I wake up the next morning and when I looked down at my ankle, it was the size of my knee. I called a family friend who is a podiatrist. I said you need to check this shit out because there is no way my ankle is just sprained. He tells me to come in right away. I get up putting all my weight on my “good foot”. Well my “good foot” said fuck you just collapsed on me. I was thinking what the fuck is going on. I was so heavy that I couldn’t support my body weight on one foot! To add to that, within the span of 24 hours, I hurt both my ankles! I was fresh out of fucking luck.

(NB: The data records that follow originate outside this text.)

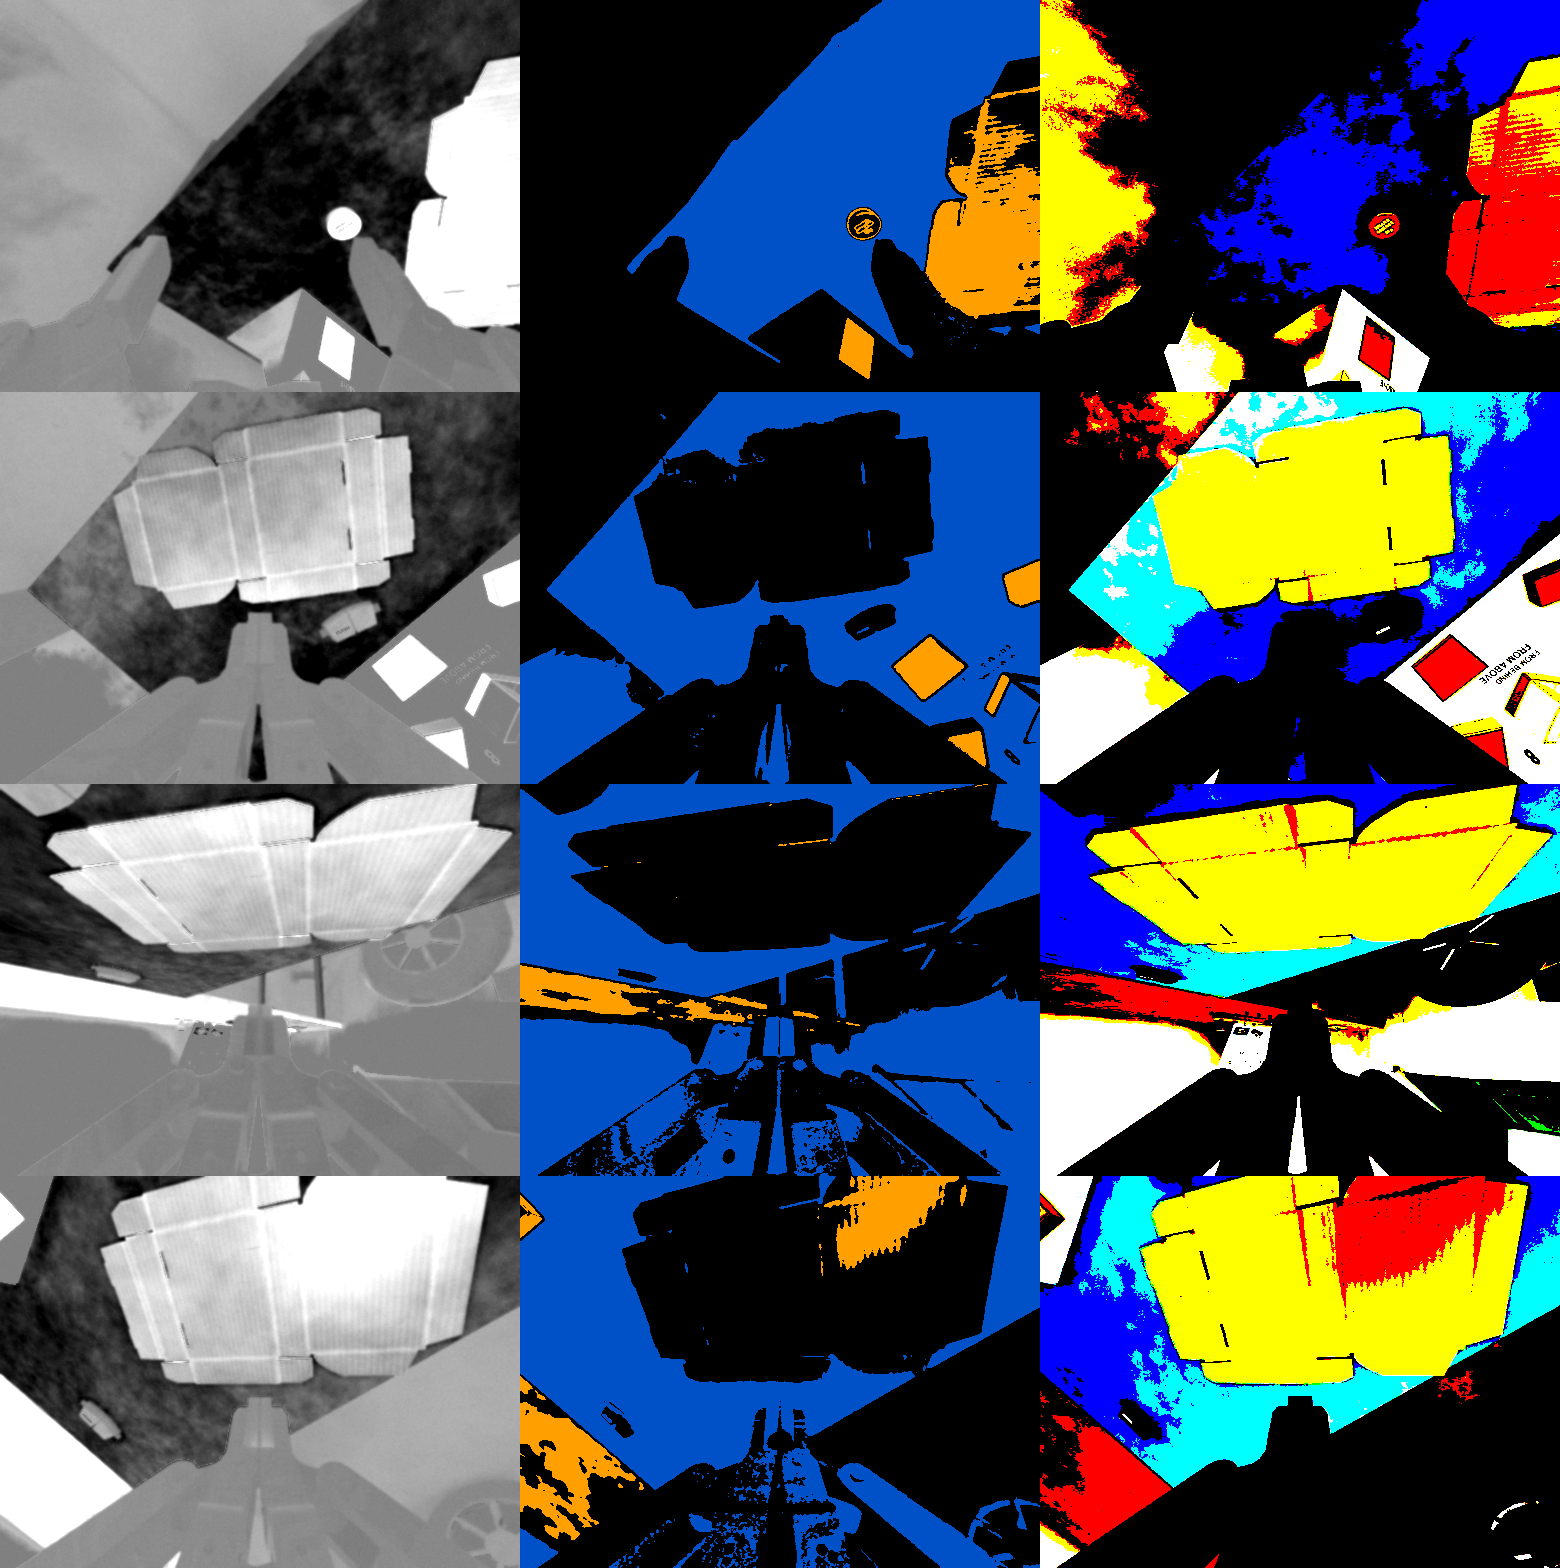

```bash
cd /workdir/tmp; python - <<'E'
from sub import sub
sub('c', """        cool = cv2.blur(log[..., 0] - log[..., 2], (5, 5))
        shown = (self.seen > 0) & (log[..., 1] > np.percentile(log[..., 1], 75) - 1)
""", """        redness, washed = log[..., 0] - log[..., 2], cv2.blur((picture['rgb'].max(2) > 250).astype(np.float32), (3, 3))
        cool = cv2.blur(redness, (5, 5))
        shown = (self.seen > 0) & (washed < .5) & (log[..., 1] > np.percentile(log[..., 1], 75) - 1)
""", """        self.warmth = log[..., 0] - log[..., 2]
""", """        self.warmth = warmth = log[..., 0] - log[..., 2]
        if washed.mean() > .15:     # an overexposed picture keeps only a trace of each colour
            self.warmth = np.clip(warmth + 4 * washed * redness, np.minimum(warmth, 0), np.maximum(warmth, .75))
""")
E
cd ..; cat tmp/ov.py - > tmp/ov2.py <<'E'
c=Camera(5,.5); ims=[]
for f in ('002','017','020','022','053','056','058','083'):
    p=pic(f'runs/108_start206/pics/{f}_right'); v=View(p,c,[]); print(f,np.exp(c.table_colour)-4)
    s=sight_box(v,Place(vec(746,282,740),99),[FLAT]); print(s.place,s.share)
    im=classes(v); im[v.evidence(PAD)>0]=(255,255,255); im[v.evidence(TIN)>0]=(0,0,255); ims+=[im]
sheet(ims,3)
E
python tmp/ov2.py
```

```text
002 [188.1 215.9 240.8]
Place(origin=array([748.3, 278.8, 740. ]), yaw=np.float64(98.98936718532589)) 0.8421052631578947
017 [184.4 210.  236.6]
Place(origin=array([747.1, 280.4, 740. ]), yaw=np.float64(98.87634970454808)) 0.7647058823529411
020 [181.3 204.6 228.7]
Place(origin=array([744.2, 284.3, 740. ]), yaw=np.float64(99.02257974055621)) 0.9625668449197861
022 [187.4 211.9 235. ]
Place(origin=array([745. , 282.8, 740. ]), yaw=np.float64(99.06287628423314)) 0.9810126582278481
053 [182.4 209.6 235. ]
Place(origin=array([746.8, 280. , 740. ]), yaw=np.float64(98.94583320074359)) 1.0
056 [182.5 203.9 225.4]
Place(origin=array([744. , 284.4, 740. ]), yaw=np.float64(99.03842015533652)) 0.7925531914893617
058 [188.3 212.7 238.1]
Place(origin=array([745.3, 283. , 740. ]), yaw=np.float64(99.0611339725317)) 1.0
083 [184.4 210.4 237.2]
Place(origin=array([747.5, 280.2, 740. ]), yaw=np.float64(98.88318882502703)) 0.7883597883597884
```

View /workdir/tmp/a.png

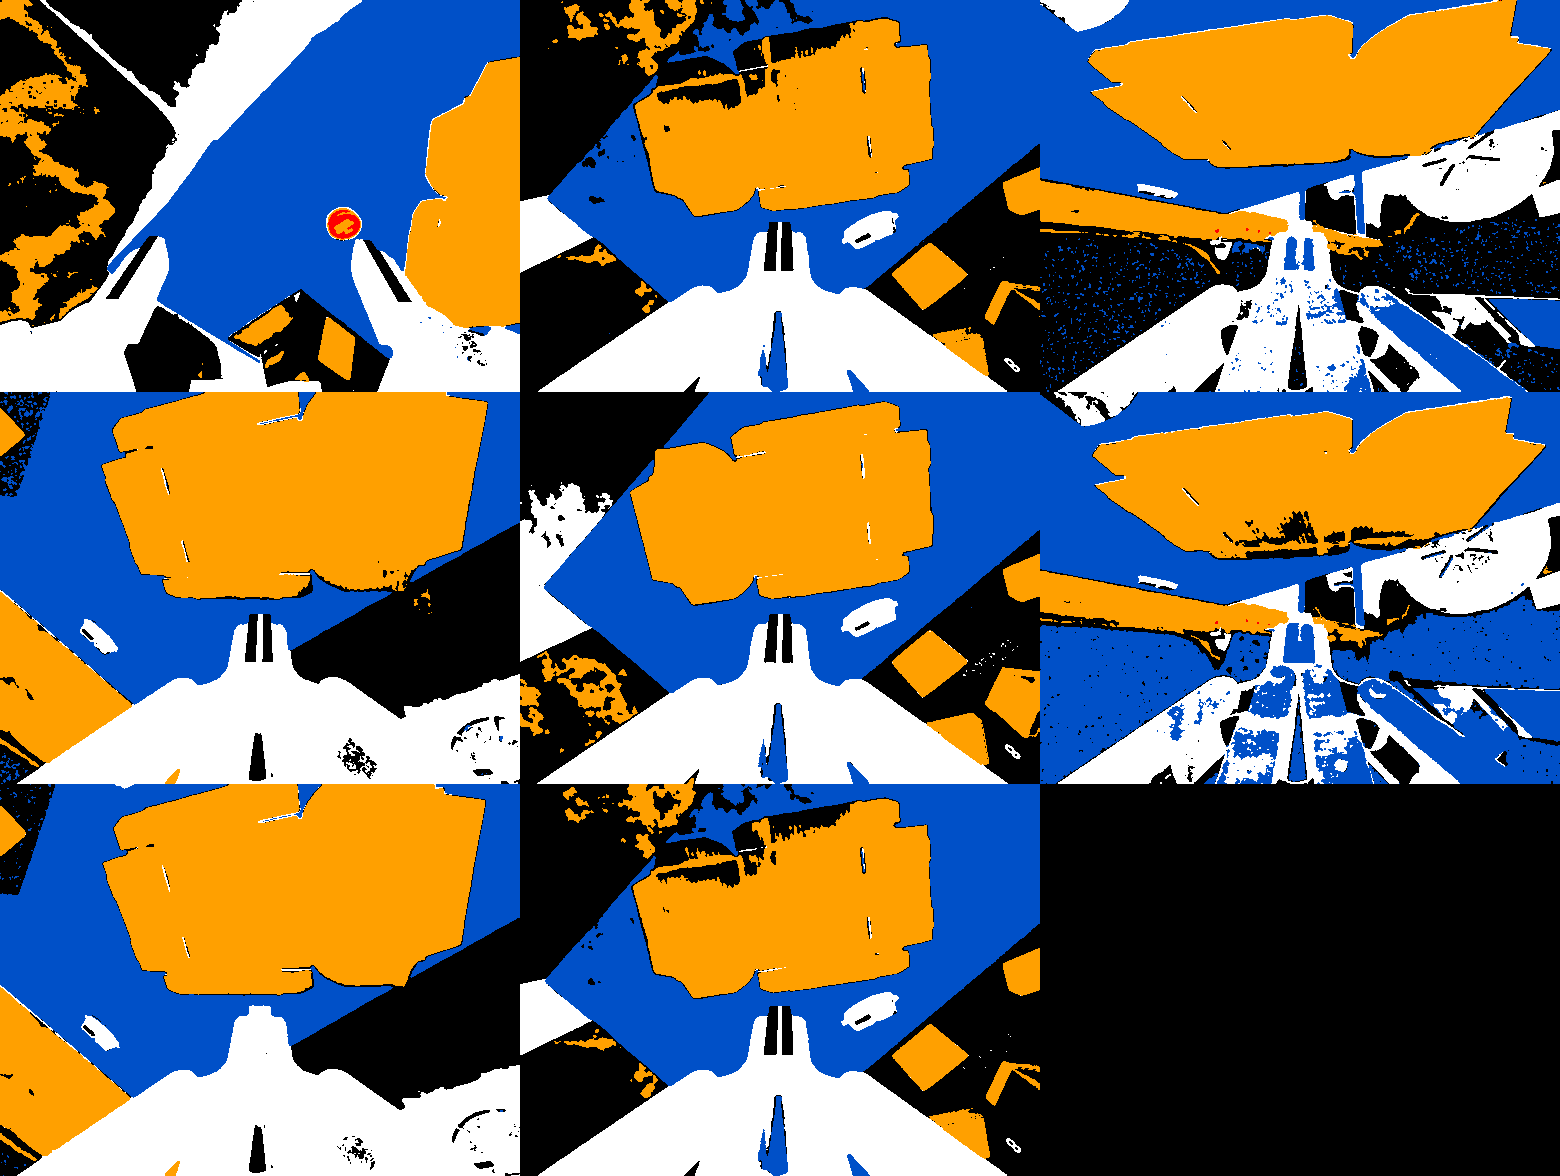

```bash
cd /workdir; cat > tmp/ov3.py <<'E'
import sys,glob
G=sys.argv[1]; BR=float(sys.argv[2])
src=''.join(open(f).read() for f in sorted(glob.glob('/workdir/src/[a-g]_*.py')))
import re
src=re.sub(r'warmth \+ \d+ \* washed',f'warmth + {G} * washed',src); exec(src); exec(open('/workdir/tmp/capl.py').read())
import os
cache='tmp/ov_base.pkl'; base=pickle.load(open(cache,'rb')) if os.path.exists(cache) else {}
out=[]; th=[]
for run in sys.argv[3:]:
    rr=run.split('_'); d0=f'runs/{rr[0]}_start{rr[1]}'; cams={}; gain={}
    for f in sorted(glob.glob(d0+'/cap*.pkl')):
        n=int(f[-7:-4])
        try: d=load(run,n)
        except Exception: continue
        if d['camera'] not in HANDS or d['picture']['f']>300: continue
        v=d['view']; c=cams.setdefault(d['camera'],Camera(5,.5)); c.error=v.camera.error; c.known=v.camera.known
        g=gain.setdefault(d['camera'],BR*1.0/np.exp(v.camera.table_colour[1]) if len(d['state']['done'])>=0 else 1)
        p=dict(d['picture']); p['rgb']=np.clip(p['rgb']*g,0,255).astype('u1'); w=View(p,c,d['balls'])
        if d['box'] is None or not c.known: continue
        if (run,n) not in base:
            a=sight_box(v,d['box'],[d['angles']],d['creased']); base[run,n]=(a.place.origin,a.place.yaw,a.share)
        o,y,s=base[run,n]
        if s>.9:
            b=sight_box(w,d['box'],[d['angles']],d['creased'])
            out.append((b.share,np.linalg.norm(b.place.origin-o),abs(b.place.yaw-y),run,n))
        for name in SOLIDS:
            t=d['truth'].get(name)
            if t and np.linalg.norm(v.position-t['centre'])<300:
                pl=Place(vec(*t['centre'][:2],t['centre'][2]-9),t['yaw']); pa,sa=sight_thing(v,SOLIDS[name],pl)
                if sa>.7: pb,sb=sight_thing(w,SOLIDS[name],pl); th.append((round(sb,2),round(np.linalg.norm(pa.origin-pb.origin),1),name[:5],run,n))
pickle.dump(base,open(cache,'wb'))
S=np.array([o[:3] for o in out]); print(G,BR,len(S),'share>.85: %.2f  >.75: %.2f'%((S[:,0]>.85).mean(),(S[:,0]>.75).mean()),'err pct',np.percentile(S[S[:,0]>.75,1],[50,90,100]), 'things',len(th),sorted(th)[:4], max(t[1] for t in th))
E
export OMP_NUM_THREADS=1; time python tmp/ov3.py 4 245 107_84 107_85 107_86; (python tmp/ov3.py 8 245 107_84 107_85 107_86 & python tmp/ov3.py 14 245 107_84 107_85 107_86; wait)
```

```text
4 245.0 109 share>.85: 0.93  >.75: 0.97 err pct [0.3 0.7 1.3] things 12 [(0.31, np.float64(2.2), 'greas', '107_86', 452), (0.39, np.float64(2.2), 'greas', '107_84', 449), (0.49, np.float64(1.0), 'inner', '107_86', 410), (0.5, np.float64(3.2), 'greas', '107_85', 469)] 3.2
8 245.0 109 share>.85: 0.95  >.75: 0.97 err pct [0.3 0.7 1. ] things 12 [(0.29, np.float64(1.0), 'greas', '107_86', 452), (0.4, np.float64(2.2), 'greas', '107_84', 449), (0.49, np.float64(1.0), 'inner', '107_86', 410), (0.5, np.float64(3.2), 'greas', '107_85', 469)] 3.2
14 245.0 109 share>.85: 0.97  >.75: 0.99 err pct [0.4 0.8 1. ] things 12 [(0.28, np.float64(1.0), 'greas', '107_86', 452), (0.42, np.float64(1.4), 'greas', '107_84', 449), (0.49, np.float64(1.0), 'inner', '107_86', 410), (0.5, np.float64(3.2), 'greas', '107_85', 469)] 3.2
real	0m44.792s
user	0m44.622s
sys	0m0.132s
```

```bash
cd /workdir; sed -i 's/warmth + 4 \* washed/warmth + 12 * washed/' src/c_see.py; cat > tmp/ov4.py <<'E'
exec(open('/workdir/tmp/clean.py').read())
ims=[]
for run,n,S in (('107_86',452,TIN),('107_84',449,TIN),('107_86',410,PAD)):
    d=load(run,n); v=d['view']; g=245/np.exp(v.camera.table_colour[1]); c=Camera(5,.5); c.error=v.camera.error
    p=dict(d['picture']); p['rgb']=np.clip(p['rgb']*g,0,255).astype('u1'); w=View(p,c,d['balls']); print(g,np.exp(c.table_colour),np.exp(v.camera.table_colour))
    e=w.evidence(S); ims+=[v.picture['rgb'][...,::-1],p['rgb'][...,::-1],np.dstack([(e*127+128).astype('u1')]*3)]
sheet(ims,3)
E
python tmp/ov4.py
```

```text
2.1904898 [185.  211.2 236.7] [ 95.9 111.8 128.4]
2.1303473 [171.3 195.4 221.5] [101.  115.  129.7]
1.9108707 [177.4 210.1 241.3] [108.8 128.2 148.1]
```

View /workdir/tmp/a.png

So it took me 30 minutes to get to my car. I live on the first floor! I walk into the doctor’s office like I got gang raped in jail. It turns out that my first injury; I tore some ligaments on my ankle. The second injury, was because bones in my ankle splintered out due to the weight of my body. The doctor told me that I should stay off my legs. I told him I don’t know how to fly so that may be a little difficult. He said he can’t give me crutches because that wouldn’t make sense. He suggested that I get a walker. I told him to fuck off. I told him I am 25 years old and I didn’t have tennis balls, so no walker.

He shot me up with morphine and I got home and stayed indoors for one whole month. I ate like a refugee. After the month was over, I lost 40 lbs. Not from working out but from not eating. The anorexics have the right idea when it comes to weight loss.

After a month of being immobile, I still wasn’t completely healed. I had a terrible limp and my ankles were still kinda fucked up. I had to call my good buddy, Ms. Accupunture, who came over to my place and placed a gang of needles in my body. My ankles got better within the first session!

While I was recovering, I applied Ben-Gay on my ankles because well it seemed to be working more than the medication that was given to me by the podiatrist. So as I was watching TV and putting on some Ben Gay, the famous Girls Gone Wild promo videos came on. Without thinking, my hands went down stairs to touch my baby spitter. I forgot about the Ben Gay on my hands but I was quickly reminded. It started to burn real bad but… I aint no quitter so I finished.